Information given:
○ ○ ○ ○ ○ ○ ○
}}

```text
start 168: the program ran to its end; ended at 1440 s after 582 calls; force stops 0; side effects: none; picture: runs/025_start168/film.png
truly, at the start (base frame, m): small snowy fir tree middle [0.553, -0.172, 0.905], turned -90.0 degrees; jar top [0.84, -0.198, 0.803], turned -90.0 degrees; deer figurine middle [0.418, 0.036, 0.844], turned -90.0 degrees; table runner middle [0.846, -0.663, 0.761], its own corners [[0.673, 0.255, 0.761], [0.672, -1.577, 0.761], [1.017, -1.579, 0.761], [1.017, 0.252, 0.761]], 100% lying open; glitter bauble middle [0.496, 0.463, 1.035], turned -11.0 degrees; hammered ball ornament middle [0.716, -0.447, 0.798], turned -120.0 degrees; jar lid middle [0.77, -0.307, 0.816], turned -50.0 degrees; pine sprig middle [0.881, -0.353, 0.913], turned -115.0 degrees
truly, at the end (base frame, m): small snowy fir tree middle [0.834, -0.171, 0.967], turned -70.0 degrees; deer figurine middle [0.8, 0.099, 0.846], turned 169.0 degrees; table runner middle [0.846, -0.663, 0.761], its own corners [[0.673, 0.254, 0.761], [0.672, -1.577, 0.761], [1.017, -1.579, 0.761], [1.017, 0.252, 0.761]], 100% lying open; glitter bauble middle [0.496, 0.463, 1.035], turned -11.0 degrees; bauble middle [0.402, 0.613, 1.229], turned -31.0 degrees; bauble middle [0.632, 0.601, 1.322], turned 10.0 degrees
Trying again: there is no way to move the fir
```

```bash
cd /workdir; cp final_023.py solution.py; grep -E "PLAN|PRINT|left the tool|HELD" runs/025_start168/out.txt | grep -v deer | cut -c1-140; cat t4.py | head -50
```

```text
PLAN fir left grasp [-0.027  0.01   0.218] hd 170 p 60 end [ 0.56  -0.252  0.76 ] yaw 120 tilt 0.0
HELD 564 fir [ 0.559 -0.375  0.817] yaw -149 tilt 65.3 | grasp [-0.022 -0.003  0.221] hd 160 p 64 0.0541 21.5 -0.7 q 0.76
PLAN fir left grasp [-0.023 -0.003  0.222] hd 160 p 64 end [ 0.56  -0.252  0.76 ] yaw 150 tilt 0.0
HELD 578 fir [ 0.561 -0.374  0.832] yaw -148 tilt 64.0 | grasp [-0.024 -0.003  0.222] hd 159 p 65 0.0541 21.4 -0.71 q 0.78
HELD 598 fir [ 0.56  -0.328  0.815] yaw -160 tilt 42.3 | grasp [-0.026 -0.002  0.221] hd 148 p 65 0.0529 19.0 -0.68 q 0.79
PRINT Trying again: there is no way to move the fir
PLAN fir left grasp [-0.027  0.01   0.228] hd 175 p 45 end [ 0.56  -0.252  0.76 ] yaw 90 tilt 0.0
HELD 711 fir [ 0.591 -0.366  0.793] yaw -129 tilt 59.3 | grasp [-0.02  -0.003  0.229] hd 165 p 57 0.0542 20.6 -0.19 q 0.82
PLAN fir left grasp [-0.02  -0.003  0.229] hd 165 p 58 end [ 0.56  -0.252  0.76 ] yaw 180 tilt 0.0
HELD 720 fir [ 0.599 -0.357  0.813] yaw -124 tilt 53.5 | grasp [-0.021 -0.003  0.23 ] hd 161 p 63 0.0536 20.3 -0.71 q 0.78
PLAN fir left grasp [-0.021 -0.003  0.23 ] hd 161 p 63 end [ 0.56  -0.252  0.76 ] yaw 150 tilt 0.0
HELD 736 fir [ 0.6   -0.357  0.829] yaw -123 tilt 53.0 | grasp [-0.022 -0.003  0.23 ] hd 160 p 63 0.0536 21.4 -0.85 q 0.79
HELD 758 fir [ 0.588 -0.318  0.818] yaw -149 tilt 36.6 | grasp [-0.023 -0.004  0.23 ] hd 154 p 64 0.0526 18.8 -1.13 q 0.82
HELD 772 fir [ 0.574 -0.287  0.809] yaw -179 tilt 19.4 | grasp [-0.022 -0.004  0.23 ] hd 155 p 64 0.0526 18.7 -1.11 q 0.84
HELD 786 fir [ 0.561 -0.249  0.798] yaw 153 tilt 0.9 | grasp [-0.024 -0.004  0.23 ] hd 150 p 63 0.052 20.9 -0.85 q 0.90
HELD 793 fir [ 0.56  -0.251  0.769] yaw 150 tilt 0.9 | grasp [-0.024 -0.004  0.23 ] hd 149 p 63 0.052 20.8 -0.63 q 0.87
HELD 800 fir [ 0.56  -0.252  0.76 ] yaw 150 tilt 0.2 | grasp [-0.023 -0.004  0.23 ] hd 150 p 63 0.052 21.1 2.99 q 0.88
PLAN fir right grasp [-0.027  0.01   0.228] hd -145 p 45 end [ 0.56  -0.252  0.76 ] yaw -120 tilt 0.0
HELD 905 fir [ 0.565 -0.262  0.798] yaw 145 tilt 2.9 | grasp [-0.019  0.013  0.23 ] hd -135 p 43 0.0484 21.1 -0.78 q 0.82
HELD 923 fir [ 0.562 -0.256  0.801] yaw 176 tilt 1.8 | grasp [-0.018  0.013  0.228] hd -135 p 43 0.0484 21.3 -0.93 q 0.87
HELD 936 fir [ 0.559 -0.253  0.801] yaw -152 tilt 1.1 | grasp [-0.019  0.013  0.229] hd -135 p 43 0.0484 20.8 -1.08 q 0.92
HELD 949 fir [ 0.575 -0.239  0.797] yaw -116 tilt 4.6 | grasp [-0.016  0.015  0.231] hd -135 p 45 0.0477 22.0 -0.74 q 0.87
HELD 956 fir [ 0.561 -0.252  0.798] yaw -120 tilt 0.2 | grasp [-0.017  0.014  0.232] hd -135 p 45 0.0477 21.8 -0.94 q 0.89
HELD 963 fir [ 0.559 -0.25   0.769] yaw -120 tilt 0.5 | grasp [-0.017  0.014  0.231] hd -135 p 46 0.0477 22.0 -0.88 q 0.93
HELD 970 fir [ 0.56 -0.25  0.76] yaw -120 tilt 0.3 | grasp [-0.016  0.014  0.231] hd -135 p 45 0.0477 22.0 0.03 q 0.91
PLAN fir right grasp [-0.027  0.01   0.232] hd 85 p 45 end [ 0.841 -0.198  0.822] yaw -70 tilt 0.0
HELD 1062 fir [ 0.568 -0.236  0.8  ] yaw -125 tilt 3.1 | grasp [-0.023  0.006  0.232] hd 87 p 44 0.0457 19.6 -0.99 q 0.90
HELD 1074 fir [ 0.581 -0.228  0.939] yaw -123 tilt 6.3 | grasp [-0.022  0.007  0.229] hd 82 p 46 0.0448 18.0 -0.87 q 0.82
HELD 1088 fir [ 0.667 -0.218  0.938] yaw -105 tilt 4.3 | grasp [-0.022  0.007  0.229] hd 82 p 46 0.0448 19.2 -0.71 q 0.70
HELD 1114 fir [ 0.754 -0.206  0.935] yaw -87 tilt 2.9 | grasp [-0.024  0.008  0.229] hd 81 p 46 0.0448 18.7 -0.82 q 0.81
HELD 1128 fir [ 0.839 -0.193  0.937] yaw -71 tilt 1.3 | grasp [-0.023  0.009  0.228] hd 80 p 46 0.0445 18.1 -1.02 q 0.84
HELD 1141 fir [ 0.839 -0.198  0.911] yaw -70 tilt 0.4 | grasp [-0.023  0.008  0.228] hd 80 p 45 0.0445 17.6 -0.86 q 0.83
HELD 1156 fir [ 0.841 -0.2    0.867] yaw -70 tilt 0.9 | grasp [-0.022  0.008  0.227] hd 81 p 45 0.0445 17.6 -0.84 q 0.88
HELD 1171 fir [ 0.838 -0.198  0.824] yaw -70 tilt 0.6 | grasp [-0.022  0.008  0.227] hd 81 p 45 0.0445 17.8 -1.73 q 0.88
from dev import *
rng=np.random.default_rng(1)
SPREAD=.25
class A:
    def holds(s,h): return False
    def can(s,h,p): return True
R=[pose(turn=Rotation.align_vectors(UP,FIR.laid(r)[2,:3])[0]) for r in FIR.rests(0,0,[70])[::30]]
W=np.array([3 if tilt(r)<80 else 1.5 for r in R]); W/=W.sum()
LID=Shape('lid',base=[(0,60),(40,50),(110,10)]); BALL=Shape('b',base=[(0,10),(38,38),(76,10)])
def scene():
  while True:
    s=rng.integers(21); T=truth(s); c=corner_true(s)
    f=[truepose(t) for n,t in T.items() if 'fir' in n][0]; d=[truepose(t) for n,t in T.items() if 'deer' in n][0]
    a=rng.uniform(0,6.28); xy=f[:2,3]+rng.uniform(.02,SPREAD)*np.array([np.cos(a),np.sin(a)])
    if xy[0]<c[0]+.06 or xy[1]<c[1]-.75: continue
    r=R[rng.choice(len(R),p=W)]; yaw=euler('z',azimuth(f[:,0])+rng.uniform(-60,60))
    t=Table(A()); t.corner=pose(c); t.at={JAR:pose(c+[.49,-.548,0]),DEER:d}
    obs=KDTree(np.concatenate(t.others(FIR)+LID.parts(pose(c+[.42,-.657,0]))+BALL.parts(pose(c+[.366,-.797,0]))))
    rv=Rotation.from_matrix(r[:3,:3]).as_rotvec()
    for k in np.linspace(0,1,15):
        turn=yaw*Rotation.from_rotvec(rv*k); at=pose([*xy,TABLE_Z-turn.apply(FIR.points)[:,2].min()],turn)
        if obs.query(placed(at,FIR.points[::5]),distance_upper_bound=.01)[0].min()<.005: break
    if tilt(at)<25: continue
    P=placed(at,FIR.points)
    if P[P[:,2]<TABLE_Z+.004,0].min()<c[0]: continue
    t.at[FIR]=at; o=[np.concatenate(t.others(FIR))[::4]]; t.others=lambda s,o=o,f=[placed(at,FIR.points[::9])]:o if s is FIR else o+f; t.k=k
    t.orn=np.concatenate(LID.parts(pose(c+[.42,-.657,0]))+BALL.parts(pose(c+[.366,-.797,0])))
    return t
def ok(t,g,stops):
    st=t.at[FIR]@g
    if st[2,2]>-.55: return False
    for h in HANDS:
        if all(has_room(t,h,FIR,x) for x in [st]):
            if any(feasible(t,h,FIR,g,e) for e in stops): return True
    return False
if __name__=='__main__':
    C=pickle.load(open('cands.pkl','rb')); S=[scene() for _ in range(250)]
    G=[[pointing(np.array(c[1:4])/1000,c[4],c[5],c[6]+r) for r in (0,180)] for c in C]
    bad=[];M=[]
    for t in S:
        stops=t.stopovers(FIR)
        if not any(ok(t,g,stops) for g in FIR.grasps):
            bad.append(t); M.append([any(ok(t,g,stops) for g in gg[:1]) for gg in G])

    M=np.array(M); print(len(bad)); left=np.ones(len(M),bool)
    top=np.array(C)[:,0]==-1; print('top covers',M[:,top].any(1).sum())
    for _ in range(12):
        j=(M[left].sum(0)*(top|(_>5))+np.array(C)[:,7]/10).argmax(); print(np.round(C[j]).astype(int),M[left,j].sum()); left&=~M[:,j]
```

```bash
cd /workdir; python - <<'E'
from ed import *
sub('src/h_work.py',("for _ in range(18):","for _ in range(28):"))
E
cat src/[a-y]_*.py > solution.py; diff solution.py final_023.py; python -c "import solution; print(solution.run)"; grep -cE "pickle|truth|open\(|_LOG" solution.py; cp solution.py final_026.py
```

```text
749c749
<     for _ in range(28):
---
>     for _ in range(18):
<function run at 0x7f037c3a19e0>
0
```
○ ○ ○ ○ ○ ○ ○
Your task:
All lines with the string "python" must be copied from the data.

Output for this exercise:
cd /workdir; python - <<'E'
cat src/[a-y]_*.py > solution.py; diff solution.py final_023.py; python -c "import solution; print(solution.run)"; grep -cE "pickle|truth|open\(|_LOG" solution.py; cp solution.py final_026.py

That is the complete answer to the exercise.